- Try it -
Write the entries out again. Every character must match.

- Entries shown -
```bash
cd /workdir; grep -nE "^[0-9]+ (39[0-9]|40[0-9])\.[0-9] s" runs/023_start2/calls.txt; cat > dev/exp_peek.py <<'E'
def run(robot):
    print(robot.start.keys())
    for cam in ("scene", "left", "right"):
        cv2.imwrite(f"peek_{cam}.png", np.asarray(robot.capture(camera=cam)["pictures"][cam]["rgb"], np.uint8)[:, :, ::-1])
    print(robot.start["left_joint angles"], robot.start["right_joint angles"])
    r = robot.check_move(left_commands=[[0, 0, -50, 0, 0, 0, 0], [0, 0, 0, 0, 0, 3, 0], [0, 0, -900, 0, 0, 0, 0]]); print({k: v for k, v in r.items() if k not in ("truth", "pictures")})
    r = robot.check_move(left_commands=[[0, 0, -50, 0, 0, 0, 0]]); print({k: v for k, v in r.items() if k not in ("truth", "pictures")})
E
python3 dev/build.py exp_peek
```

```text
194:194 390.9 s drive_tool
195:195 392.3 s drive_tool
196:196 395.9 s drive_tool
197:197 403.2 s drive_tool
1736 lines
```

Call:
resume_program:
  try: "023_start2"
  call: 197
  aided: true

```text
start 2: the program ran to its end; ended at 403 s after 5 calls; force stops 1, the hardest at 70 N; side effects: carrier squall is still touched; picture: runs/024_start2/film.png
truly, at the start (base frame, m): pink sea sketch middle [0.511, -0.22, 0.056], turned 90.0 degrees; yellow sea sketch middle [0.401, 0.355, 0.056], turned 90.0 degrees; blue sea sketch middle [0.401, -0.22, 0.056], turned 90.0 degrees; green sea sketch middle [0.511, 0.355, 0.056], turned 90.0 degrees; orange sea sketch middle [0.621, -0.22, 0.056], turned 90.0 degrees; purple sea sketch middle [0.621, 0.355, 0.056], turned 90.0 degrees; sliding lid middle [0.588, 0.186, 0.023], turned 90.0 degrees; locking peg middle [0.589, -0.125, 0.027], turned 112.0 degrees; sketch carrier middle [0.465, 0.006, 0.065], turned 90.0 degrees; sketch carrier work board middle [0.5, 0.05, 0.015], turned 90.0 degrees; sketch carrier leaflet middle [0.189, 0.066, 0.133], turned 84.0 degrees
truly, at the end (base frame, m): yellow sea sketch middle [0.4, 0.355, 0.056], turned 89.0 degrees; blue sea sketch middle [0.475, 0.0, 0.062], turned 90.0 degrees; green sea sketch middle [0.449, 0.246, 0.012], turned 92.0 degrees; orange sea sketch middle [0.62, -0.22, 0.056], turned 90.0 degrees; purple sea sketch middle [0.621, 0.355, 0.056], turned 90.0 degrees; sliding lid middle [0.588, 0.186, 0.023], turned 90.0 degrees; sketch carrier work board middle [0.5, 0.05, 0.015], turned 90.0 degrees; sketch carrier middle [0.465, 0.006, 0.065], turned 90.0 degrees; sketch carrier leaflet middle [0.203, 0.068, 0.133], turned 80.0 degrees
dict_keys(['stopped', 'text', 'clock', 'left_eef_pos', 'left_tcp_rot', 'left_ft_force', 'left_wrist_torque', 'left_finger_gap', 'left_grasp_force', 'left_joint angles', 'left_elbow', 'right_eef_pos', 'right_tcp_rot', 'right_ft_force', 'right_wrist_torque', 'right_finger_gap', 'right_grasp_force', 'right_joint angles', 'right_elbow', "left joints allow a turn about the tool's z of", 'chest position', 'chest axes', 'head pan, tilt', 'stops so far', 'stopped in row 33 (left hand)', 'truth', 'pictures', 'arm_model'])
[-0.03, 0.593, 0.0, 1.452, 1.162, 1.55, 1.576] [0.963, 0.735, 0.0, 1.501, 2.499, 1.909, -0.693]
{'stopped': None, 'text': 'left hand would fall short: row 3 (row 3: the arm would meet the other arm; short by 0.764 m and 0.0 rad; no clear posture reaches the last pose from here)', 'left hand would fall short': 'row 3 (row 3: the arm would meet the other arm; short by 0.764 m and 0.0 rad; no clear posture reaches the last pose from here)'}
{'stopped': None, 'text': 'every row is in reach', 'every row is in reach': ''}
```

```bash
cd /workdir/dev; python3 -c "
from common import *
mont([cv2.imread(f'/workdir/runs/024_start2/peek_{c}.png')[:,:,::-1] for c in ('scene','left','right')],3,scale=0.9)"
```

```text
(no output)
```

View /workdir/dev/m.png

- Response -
```bash
cd /workdir; grep -nE "^[0-9]+ (39[0-9]|40[0-9])\.[0-9] s" runs/023_start2/calls.txt; cat > dev/exp_peek.py <<'E'
def run(robot):
    print(robot.start.keys())
    for cam in ("scene", "left", "right"):
        cv2.imwrite(f"peek_{cam}.png", np.asarray(robot.capture(camera=cam)["pictures"][cam]["rgb"], np.uint8)[:, :, ::-1])
    print(robot.start["left_joint angles"], robot.start["right_joint angles"])
    r = robot.check_move(left_commands=[[0, 0, -50, 0, 0, 0, 0], [0, 0, 0, 0, 0, 3, 0], [0, 0, -900, 0, 0, 0, 0]]); print({k: v for k, v in r.items() if k not in ("truth", "pictures")})
    r = robot.check_move(left_commands=[[0, 0, -50, 0, 0, 0, 0]]); print({k: v for k, v in r.items() if k not in ("truth", "pictures")})
E
python3 dev/build.py exp_peek
```

```text
194:194 390.9 s drive_tool
195:195 392.3 s drive_tool
196:196 395.9 s drive_tool
197:197 403.2 s drive_tool
1736 lines
```

Call:
resume_program:
  try: "023_start2"
  call: 197
  aided: true

```text
start 2: the program ran to its end; ended at 403 s after 5 calls; force stops 1, the hardest at 70 N; side effects: carrier squall is still touched; picture: runs/024_start2/film.png
truly, at the start (base frame, m): pink sea sketch middle [0.511, -0.22, 0.056], turned 90.0 degrees; yellow sea sketch middle [0.401, 0.355, 0.056], turned 90.0 degrees; blue sea sketch middle [0.401, -0.22, 0.056], turned 90.0 degrees; green sea sketch middle [0.511, 0.355, 0.056], turned 90.0 degrees; orange sea sketch middle [0.621, -0.22, 0.056], turned 90.0 degrees; purple sea sketch middle [0.621, 0.355, 0.056], turned 90.0 degrees; sliding lid middle [0.588, 0.186, 0.023], turned 90.0 degrees; locking peg middle [0.589, -0.125, 0.027], turned 112.0 degrees; sketch carrier middle [0.465, 0.006, 0.065], turned 90.0 degrees; sketch carrier work board middle [0.5, 0.05, 0.015], turned 90.0 degrees; sketch carrier leaflet middle [0.189, 0.066, 0.133], turned 84.0 degrees
truly, at the end (base frame, m): yellow sea sketch middle [0.4, 0.355, 0.056], turned 89.0 degrees; blue sea sketch middle [0.475, 0.0, 0.062], turned 90.0 degrees; green sea sketch middle [0.449, 0.246, 0.012], turned 92.0 degrees; orange sea sketch middle [0.62, -0.22, 0.056], turned 90.0 degrees; purple sea sketch middle [0.621, 0.355, 0.056], turned 90.0 degrees; sliding lid middle [0.588, 0.186, 0.023], turned 90.0 degrees; sketch carrier work board middle [0.5, 0.05, 0.015], turned 90.0 degrees; sketch carrier middle [0.465, 0.006, 0.065], turned 90.0 degrees; sketch carrier leaflet middle [0.203, 0.068, 0.133], turned 80.0 degrees
dict_keys(['stopped', 'text', 'clock', 'left_eef_pos', 'left_tcp_rot', 'left_ft_force', 'left_wrist_torque', 'left_finger_gap', 'left_grasp_force', 'left_joint angles', 'left_elbow', 'right_eef_pos', 'right_tcp_rot', 'right_ft_force', 'right_wrist_torque', 'right_finger_gap', 'right_grasp_force', 'right_joint angles', 'right_elbow', "left joints allow a turn about the tool's z of", 'chest position', 'chest axes', 'head pan, tilt', 'stops so far', 'stopped in row 33 (left hand)', 'truth', 'pictures', 'arm_model'])
[-0.03, 0.593, 0.0, 1.452, 1.162, 1.55, 1.576] [0.963, 0.735, 0.0, 1.501, 2.499, 1.909, -0.693]
{'stopped': None, 'text': 'left hand would fall short: row 3 (row 3: the arm would meet the other arm; short by 0.764 m and 0.0 rad; no clear posture reaches the last pose from here)', 'left hand would fall short': 'row 3 (row 3: the arm would meet the other arm; short by 0.764 m and 0.0 rad; no clear posture reaches the last pose from here)'}
{'stopped': None, 'text': 'every row is in reach', 'every row is in reach': ''}
```

```bash
cd /workdir/dev; python3 -c "
from common import *
mont([cv2.imread(f'/workdir/runs/024_start2/peek_{c}.png')[:,:,::-1] for c in ('scene','left','right')],3,scale=0.9)"
```

```text
(no output)
```

View /workdir/dev/m.png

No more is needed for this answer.